Ingin berlari namun kedua kaki Valery masih terasa perih, Chris membanting pintu, menutupnya dengan rapat lalu menguncinya. Jantung Valery berdegub dengan kencang, berdoa dalam hati agar pria itu tak menyakitinya.
Chris berjalan santai kearah Valery dengan wajah datar, wajah pria itu sama sekali tidak dapat ia tebak. Marahkah ia, kesalkah ia? Valery tidak mengerti, hanya datar.
"Menikahlah denganku!" Ujar Chris seraya mengelus lembut pelipis gadis itu hingga pipi mulusnya, kedua mata Valery terpejam, kini kegilaan apa lagi yang akan dilakukan Chris.

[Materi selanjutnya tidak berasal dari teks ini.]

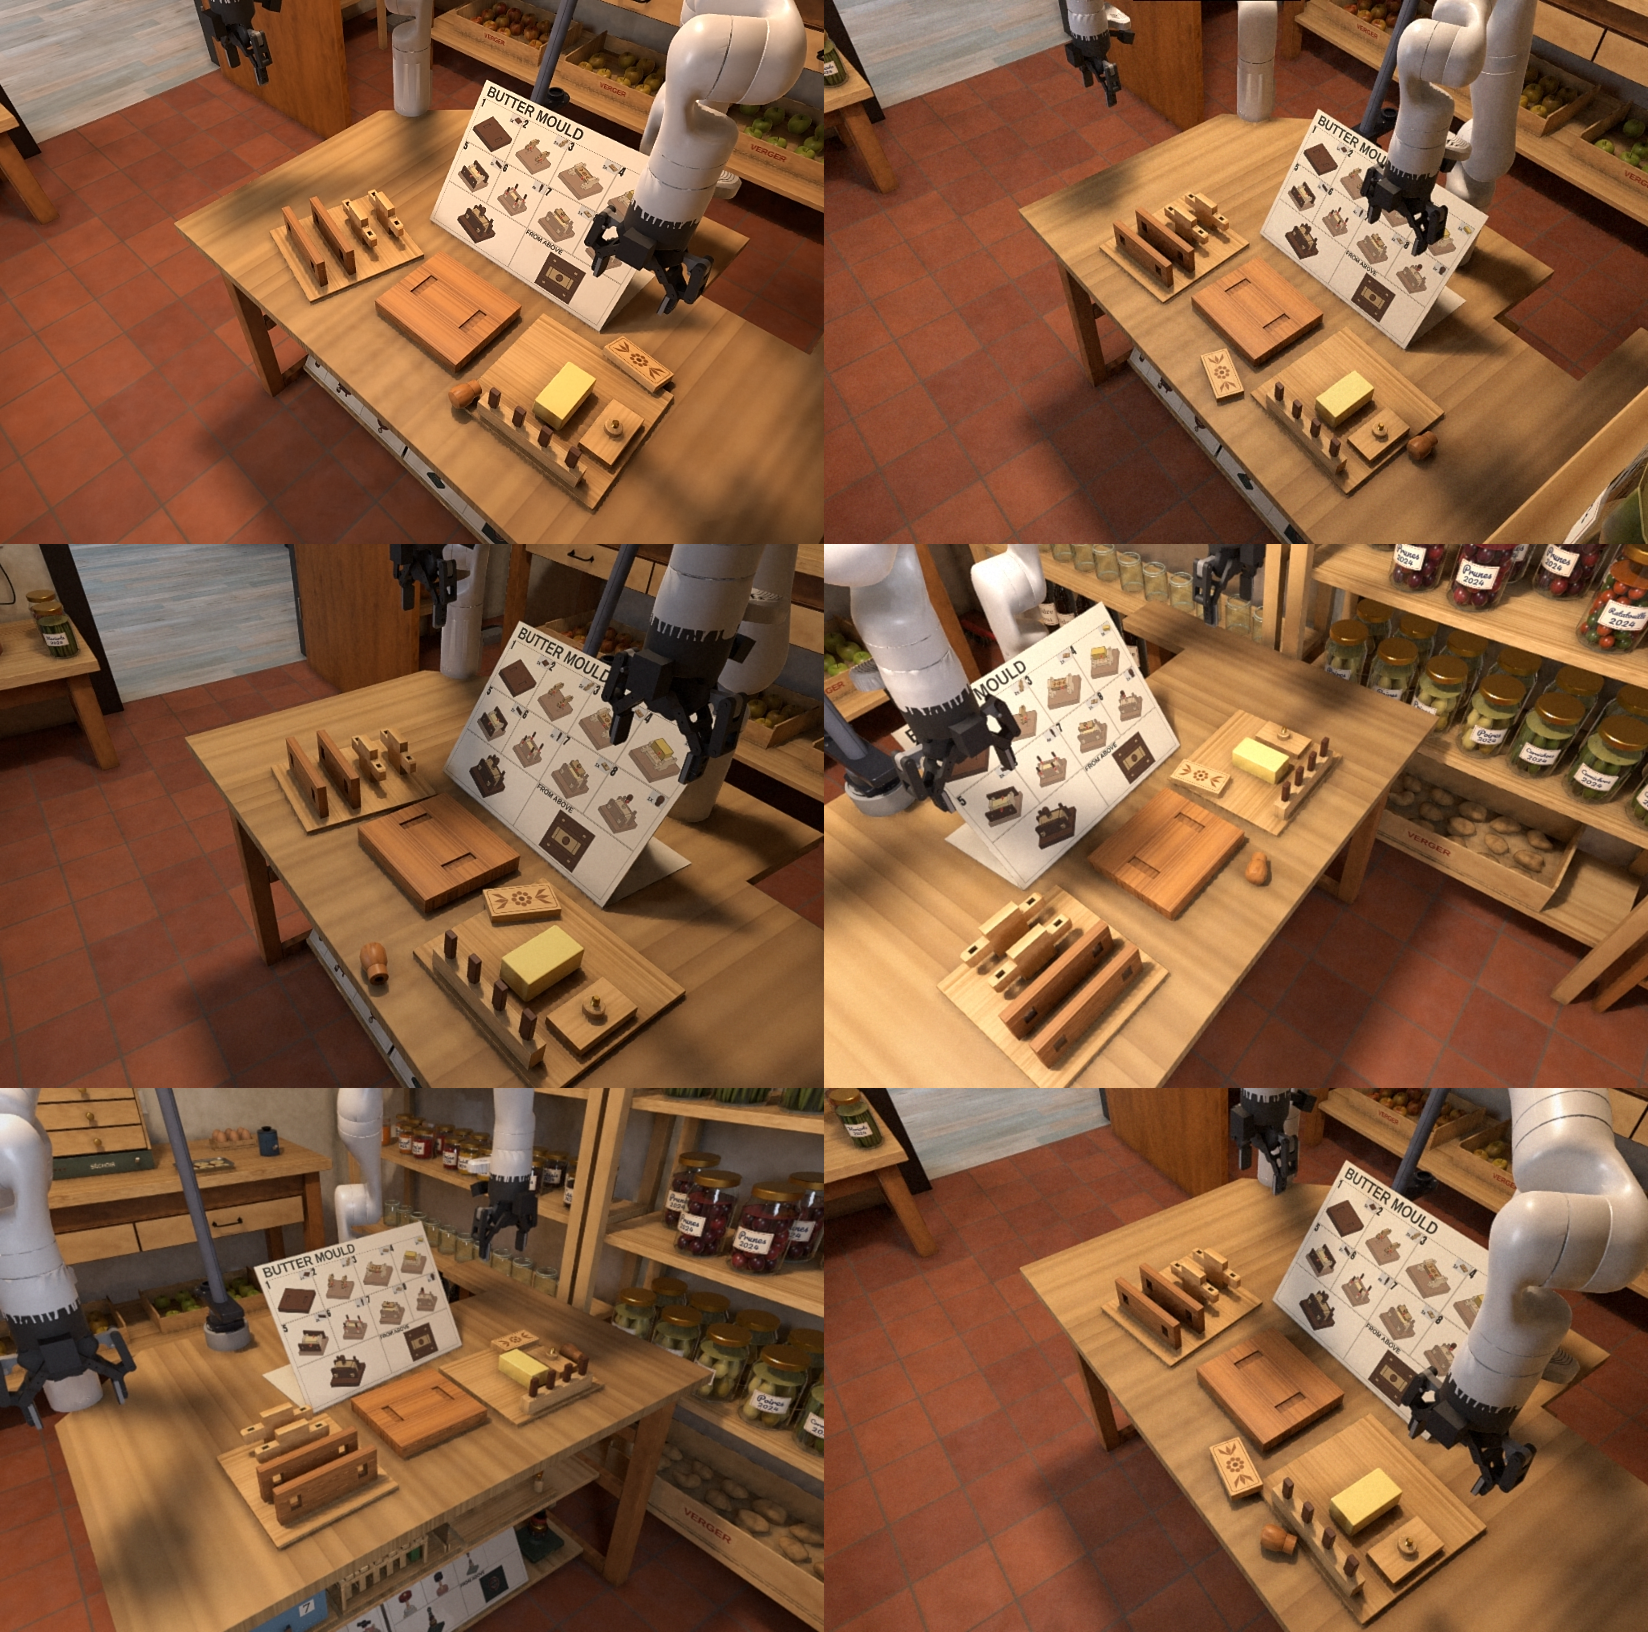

"Bagaimana jika aku berkata tidak?" Chris menghembuskan nafas kasar, deru nafas panas pria itu menerpa dahinya.
"Maka aku akan memaksamu" ancamnya lalu mencoba mengecup bibir Valery namun gadis itu menghindarinya, membuat Chris frustasi dan akhirnya mencengkram kuat kedua bahu gadis itu.
"Don't fight me, baby!" Desis Chris, Valery hanya bisa mengerutkan dahinya karena takut, seperti biasa jika pria itu terlihat marah Valery hanya bisa terdiam.
"Sakit Chris...." rintih Valery merasakan sakit akibat cengkraman pria itu dibahunya.
"Aku bisa membuatmu lebih sakit dari ini" Valery merinding mendengarnya, ingin sekali ia kabur dari pria yang jelas-jelas telah mengidap penyakit kejiwaan ini.
"Please Chris, let me go!"
"Sudah ku bilang, kau akan tetap bersamaku Valery!" Bentak Chris tepat diwajah Valery, menarik lengan gadis itu kesudut ruangan dan Valery hanya bisa mengikuti pria itu sebelum tubuh dan hatinya lebih tersakiti lagi.
"No Chris, please.... apa yang kau lakukan?" Protes Valery ketika Chris merobek seluruh pakaiannya dan membiarkan tubuhnya polos tanpa sehelai benangpun.
Tak sampai disitu, Chris mengambil sebuah tali dan mengikatnya simpul diantara tubuh Valery. Valery sempat berontak namun Chris kembali dengan wajah jahat dan mengacamnya, Valery hanya bisa terisak dan membiarkan pria itu melakukan tugasnya.
Kedua tangan Valery tak dapat bergerak, Chris segera menekan tubuh Valery agar telungkup disebuah meja dengan kaki masih menopang diatas lantai.
Bongkahan padat milik gadis itu menjadi sasaran Chris, dengan gemas pria itu menampar dan menelusupkan jemarinya dibagian inti Valery, tanpa sadar kini gadis itu tengah menitikan air mata.
Valery menoleh kebelakang, tapi sepertinya Chris tidak suka jika kegiatannya dilihat oleh gadis itu sehingga Chris mengambil sebuah kain hitam dari dalam lemari dan menutup kedua mata indah itu.
"Is this what you dreamed of, baby?" Desis Chris masih menampar bokongnya dengan sebuah benda yang diketahui Valery seperti pemukul nyamuk tersebut, entahlah, Valery tidak mengerti.
Chris berjalan menuju lemari kaca, mengambil sebuah benda bulat berwarna merah atau yang biasa disebut ballgag, mencengkram kuat kedua pipi Valery agar mulutnya terbuka lalu memasang benda tersebut dimulutnya.
Gadis itu menjerit sejadi-jadinya, saat liurnya menetes keluar dan membuat Chris sungguh menggila melihatnya.
"Such a sexy...." gumam pria itu.
Lalu Chris memasangkan sebuah kalung dengan rantai panjang seperti untuk binatang peliharaan.
Ia memundurkan tubuh, melihat pemandangan yang selama ini selalu ia idamkan dan bayangkan kini menjadi nyata.
Objek kegilaannya yaitu Valery dalam kondisi seperti ini, membuatnya tidak akan pernah melepaskan gadis itu hingga akhir dunia.